Image: Satellite image of arctic sea ice
Scientists have known that Arctic summer sea ice is melting. The satellite-based illustration at left shows the minimum concentration in 1979, while the one at right shows the minimum in 2005. A new study says the melt is happening faster than recent U.N. reports have factored for.
updated 4/30/2007 1:47:44 PM ET 2007-04-30T17:47:44

Arctic summer sea ice is melting at a significantly faster rate than projected by even the most advanced computer models, according to a new study that concludes recent U.N. reports on warming underestimate the changes in the Arctic.

The shrinking of summertime ice is about 30 years ahead of the climate model projections, researchers with the National Center for Atmospheric Research and the University of Colorado's National Snow and Ice Data Center report in the online edition of the peer-reviewed journal Geophysical Research Letters.

The U.N.-sponsored Intergovernmental Panel on Climate Change had used data from the computer models to earlier this year release two reports on the state of Earth's climate. Citing earlier studies, the IPCC estimated that the Arctic could be free of summer sea ice somewhere between 2050 and 2100.

The new study, NSIDC researcher and lead author Julienne Stroeve said in a statement, "suggests that current model projections may in fact provide a conservative estimate of future Arctic change, and that the summer Arctic sea ice may disappear considerably earlier than IPCC projections."

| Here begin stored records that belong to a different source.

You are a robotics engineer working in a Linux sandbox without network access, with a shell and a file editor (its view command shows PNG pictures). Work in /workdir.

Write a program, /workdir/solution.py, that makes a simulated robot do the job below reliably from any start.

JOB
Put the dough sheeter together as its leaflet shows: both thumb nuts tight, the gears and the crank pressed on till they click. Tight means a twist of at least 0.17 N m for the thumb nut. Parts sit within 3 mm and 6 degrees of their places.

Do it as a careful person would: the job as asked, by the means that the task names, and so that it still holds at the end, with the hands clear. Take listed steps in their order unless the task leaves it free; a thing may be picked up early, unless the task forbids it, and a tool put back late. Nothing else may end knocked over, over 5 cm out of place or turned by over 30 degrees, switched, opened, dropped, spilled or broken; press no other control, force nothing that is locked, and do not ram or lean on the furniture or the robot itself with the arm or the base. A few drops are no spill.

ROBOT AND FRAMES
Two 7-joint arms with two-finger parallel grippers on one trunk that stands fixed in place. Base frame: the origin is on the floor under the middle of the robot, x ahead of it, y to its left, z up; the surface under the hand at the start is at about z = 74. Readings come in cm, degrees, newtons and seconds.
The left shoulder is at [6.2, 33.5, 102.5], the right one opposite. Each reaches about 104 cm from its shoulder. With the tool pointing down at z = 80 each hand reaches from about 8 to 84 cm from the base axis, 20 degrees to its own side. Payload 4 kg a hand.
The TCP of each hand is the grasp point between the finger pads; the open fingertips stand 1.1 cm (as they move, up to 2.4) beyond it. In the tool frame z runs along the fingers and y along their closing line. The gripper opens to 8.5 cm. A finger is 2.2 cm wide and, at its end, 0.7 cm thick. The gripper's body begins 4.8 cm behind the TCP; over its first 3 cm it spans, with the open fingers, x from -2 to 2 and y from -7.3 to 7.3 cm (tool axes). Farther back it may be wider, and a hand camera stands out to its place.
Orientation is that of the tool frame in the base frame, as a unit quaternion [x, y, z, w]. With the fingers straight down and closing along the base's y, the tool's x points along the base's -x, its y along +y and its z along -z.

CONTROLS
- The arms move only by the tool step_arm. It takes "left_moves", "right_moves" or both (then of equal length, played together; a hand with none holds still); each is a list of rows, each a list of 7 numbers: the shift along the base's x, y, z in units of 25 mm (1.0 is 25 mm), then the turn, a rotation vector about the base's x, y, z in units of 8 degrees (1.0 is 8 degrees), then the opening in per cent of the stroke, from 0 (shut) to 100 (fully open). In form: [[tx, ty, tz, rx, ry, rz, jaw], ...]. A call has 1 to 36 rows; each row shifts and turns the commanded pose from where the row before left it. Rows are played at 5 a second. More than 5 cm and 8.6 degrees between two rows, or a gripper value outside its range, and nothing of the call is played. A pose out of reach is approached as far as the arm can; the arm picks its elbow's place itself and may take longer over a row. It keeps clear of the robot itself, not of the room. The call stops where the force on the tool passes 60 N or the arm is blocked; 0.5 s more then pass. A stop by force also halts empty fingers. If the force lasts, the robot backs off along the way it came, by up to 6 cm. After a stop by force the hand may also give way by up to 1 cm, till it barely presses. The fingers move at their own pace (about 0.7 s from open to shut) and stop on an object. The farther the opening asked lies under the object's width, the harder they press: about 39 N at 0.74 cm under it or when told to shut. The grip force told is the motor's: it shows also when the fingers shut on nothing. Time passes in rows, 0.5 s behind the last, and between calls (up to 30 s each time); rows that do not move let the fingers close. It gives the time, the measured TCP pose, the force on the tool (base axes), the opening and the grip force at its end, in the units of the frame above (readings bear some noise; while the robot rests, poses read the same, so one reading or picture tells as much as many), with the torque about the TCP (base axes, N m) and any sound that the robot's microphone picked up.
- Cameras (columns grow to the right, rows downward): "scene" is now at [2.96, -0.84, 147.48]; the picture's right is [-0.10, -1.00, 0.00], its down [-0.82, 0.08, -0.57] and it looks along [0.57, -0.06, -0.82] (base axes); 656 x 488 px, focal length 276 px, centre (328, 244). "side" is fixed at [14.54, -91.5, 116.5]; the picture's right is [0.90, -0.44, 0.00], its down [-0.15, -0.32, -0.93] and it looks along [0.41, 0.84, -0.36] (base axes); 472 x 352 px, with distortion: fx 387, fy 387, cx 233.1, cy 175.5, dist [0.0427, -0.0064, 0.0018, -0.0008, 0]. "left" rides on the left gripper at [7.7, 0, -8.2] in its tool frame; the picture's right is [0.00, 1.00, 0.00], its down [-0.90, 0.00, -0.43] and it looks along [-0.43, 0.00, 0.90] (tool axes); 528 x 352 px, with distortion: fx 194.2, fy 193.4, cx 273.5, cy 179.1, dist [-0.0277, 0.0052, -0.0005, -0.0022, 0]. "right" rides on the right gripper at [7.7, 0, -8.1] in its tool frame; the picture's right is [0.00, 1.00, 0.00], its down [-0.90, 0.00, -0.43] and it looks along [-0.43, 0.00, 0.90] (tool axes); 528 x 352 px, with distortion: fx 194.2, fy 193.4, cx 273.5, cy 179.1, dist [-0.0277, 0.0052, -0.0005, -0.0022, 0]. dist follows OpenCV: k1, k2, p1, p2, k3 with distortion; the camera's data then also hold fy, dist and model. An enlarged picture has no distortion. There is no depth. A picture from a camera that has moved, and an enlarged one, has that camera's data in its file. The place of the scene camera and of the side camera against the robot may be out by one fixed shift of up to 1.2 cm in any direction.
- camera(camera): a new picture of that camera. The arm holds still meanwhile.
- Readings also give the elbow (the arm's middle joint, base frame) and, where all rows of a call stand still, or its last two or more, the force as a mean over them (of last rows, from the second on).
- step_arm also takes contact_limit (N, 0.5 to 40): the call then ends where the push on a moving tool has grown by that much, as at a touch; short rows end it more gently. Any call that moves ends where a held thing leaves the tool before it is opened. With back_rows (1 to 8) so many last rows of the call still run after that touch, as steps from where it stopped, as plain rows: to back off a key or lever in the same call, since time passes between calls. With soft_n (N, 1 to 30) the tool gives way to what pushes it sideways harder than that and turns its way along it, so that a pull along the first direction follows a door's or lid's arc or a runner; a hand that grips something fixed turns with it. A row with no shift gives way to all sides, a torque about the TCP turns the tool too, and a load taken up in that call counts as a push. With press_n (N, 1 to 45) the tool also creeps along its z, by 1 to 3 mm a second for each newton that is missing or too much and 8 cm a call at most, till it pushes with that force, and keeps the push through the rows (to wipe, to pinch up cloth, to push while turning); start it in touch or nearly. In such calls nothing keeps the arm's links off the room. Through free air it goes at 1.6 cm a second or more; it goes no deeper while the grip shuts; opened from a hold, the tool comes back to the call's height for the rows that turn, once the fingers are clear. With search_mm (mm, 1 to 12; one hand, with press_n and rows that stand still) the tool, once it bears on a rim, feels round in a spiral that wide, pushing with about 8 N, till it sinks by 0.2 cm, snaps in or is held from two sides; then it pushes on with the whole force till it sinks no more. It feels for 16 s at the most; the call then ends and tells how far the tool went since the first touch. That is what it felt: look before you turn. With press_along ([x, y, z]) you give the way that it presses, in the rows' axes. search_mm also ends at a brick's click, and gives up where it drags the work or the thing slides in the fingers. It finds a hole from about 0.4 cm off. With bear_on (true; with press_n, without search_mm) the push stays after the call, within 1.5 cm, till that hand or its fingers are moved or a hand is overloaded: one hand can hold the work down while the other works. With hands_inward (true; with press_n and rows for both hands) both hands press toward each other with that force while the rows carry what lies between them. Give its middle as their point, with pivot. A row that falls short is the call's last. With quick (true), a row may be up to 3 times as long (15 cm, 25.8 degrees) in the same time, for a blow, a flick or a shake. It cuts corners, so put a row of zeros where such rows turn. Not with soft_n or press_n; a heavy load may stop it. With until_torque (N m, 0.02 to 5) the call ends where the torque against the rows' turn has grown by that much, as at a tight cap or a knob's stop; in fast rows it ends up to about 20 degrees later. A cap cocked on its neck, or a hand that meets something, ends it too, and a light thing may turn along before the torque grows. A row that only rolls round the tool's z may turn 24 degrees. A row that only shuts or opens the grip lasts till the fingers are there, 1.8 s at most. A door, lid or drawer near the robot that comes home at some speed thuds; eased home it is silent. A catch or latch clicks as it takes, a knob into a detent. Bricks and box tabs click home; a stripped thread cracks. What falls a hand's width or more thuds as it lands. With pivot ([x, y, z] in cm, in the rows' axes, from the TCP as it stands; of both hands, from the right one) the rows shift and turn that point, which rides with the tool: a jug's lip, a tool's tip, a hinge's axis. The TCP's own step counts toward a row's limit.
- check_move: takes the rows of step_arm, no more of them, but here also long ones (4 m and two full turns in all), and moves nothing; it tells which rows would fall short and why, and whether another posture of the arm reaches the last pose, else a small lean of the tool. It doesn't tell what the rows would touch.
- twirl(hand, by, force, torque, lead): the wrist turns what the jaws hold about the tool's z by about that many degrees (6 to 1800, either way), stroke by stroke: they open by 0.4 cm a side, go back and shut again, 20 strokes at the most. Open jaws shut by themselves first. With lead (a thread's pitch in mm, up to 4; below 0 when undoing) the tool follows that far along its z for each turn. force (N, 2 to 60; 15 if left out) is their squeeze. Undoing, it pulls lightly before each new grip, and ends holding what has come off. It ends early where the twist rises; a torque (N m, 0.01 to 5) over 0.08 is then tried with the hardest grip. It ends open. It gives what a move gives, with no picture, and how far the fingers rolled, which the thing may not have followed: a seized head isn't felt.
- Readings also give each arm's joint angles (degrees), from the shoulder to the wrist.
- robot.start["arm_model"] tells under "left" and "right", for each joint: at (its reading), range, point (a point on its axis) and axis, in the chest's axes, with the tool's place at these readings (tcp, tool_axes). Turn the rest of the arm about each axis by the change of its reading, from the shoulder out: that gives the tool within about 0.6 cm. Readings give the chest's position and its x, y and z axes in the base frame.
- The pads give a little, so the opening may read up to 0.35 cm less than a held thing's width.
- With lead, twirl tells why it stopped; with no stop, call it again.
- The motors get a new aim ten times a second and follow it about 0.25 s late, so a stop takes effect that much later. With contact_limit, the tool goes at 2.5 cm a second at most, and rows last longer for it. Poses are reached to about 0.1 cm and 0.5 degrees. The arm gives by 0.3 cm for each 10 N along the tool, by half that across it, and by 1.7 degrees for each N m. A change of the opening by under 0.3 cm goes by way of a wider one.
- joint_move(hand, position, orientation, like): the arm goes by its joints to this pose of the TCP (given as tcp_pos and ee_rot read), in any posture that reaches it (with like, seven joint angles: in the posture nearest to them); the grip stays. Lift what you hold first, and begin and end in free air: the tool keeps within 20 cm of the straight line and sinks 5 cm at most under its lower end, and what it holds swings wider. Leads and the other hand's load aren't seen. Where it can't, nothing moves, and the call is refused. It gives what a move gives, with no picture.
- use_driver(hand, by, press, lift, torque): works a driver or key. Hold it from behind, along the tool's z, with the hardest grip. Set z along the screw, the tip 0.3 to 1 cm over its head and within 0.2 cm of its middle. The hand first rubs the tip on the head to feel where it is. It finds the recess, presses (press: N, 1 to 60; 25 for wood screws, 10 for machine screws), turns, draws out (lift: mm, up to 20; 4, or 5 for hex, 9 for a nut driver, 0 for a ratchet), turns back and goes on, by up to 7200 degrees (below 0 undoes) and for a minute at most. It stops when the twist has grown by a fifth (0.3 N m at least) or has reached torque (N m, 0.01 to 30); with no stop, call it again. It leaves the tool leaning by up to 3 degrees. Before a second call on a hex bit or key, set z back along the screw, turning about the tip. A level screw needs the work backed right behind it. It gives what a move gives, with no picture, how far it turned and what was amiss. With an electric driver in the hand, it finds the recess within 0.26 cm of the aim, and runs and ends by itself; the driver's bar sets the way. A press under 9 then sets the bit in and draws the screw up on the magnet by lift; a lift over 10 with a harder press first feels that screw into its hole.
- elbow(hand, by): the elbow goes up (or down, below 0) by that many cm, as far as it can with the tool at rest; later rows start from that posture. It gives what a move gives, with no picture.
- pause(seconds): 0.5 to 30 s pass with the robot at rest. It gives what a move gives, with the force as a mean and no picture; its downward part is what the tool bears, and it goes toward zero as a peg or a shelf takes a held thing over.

NCAR scientist and co-author Marika Holland added that "while the ice is disappearing faster than the computer models indicate, both observations and the models point in the same direction: the Arctic is losing ice at an increasingly rapid pace and the impact of greenhouse gases is growing." 

While computer models are built to look forward, the authors ran them from a 1953 starting point and simulated, on average, a loss in September ice cover of 2.5 percent per decade through 2006.

The researchers then compared that to data taken from recent satellite measurements, as well as aircraft and ship reports, and found that the September ice actually declined at about 7.8 percent per decade.

Several possible factors were cited for the disparity:

  • The models assume that half of the ice loss was due to increased greenhouse gases, but the study indicates those gases might play a significantly larger role.
  • Several models overestimate the thickness of the present-day sea ice.
  • The models might fail to fully capture changes in atmospheric and oceanic circulation that transport heat to polar regions.

A world without summer sea ice won't raise sea levels because that ice is already on water, not land. But it would have a huge impact on polar bears and other wildlife, as well as subsistence hunters. On the other hand, it would also open shorter sea routes, facilitating commerce.

The study was funded by the National Science Foundation and NASA.